The display on the digital thermometer to my left read 105 degrees — 105 degrees Celsius that is, 221 degrees Fahrenheit.

Sweat ran off the end of my nose in a continuous stream and I could feel the heat deep in my chest as I breathed in the searing air.

I’d been in saunas before but never one this hot.

‘So what do you want?’ I asked.

My companion in this hellish place didn’t answer. He simply stared at the floor between his feet.

‘Come on,’ I said. ‘I haven’t come all this way for my health. It’s far too bloody hot in here. You wanted to talk to me, so talk.’

He lifted his head.

‘At least you’re not in one of these damn things.’ He tugged at the black nylon sweatsuit he was wearing. As if the heat alone wasn’t bad enough.

‘Maybe not, but I didn’t come here to be slow-roasted.’

He still didn’t talk.

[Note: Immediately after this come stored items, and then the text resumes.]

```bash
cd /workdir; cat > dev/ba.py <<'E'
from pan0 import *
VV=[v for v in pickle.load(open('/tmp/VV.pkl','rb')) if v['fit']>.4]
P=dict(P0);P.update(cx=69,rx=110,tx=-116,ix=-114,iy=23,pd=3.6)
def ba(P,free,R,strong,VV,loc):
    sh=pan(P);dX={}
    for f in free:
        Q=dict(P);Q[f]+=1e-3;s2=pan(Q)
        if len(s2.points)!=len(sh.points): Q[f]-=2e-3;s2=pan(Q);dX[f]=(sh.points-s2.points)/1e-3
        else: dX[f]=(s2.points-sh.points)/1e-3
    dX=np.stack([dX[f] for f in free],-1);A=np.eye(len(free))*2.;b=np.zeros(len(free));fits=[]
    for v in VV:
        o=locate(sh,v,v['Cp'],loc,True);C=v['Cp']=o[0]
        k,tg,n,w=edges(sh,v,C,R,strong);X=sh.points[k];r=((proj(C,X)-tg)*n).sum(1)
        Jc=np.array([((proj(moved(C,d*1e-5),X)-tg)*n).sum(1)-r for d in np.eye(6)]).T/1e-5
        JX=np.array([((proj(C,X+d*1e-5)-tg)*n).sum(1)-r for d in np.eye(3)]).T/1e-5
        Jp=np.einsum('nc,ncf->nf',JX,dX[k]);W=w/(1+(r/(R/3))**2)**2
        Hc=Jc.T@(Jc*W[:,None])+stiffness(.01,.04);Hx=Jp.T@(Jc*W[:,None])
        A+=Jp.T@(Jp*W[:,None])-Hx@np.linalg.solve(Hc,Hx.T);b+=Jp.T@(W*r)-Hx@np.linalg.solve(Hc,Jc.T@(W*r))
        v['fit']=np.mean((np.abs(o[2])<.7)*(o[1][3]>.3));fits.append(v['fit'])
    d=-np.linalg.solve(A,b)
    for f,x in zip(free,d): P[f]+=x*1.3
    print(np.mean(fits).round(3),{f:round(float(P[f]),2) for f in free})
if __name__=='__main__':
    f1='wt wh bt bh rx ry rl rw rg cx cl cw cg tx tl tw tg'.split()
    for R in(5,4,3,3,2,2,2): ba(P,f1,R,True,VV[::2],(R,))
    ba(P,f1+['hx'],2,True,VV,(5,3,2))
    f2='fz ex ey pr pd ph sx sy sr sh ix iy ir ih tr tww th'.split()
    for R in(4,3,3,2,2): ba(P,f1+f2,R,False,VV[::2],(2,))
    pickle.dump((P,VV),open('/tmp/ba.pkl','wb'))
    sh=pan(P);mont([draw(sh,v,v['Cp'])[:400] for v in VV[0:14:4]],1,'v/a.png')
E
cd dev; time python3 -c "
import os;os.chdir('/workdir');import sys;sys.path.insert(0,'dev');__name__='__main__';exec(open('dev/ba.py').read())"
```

He just looked at me. Dave Swinton, twenty-nine years old and already eight times champion steeplechase jockey. At five foot ten, he had a continuous struggle with his weight, that was common knowledge, but owners and trainers were often happy to accept a touch overweight in order to have his exceptional skill in the saddle. And for good reason — the stats showed that he won almost a third of the races in which he rode.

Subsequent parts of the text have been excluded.